Sunday: I have been here once before but only for a very fleeting visit: it was autumn 2012 and I was headed for Vancouver and had the idea that I would go to Seattle and take a bus from there so that I could admire and enjoy the bright colours of autumn or fall as they prefer to call it over here. (I understand why but I fear that it doesn’t fully capture the richness of autumn which is not just about falling leaves but about harvest and extra sweaters and the like). Anyway, long story short it rained so hard that I could see very little of interest from my bus window. There is a blog about it here if you wish to extend your research.

Windcliff

I am travelling on a very crowded flight and am in the middle of a row of four seats. While not unbearably uncomfortable it is not a luxurious position in which to find oneself. The main problem is how you get out to go and do a pee when your neighbour on the aisle is asleep. It seems a bit rude to wake them but climbing over a semi recumbent person is both a little too intimate and requires more gymnastic flexibility than I find myself capable of at my time of life. Nothing for it but to grit the teeth and brace the bladder until they awaken.

Heronswood

I am eating pizza in Pagliacci’s on Pike Street. it is 7:00pm but my body still thinks it is the middle of the night. The man at the next door table is relating the entire plot of Masters of the Universe a woman who is bravely feigning interest. He has an umbrella which acts as a sword for the “By the Power of Greyskull” moments.
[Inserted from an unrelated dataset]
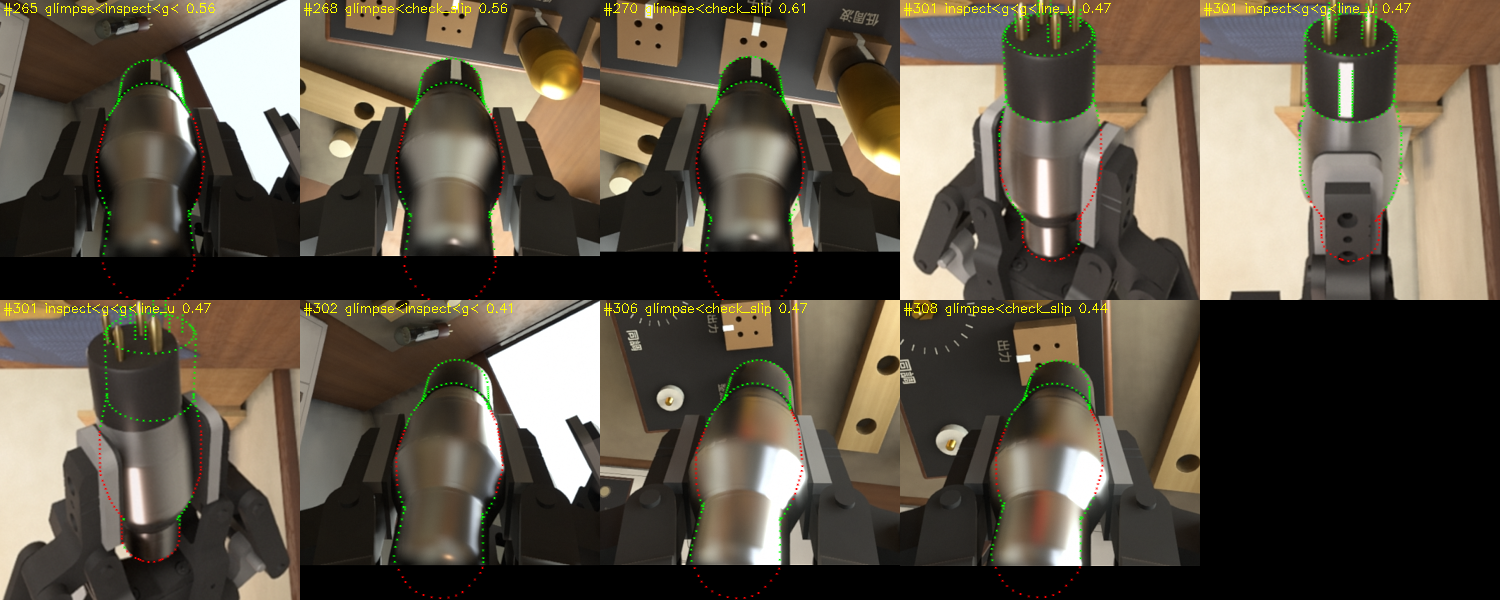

Busy day as I am whisked off by the delightful Jason to catch a ferry. We are off to do the Seattle triple – the three outstanding gardens on Bainbridge Island. First up is the legendary Dan Hinkley’s garden, Windcliff. I am fully aware that February is not the sine qua non of garden visiting months but this is quite a place. A view to die for of the Puget Sound, the bone structure of a chiselled starlet (fabulous rock work and a stream that trickles and twinkles) and some truly gobsmacking plants. in particular a trio of Arctostaphylos subtly flowering and with burnished stems the colour of freshly poured Beaujolais.A Sophora nudging into flower, towering Drimys, scattered Opuntias and wherever we went the sweet scent of Edgeworthia.
All that and hummingbirds too.

Bloedel Reserve

Second is Heronswood. In a previous life this was the nursery founded by Dan and from whence all sorts of horticultural rarities were dispatched across the United States. Plants whose ancestors were discovered on explorations across the known and unknown world. The gardens consist of a more formal area around the house which dissipates into a lace of winding woodland paths. The gardens and stock were originally sold to the Burpee seed company who shipped all the plants to the east coast for propagating and pretty much ignored the garden until the financial crisis when it was sold to the Port Gamble S’Klallam Tribe who have brought the gardens back and continue to care for them
To be honest, it was too early in the season to get the full caboose. Lots of good Hellebores and Cyclamen but many of the plants were still asleep, the only evidence of their existence being an alluringly simple transparent plastic label protruding seductively from the earth

Bloedel Reserve

Number three garden (all this fortified only by a troika of pastries at breakfast time) was the 150 acre Bloedel Estate. This is less of a garden with trees than a nature reserve with a couple of gardens. We walked along well maintained paths through meadows and moss shrouded woodland. There are bridges and boardwalks, fallen trees and fields of ferns. It is really charming.
Finally we emerge by the original house that is modest and symmetrical with a view down a steep slope to the sea where you can here the incessant catcalls of a colony of seals. Near the house is a formal Japznese garden with raked gravel, artfully arranged boulders and a pretty impressive tea house large enough to hold not just a tea party but a bring and buy sale. A moss garden follows which, while interesting, is a bit shallow compared to the naturally occurring moss cavalcade available in the woodland.

Japanese Garden – Bloedel

We retire to eat Vietnamese buns in Bainbridge town before catching the ferry back. I am beginning to droop but nothing wakes you up faster than standing on the prow of a ferry while you cheeks lose all feeling in the icy Pacific winds.

Ferns and Mosses

I am listening to The Big Moon.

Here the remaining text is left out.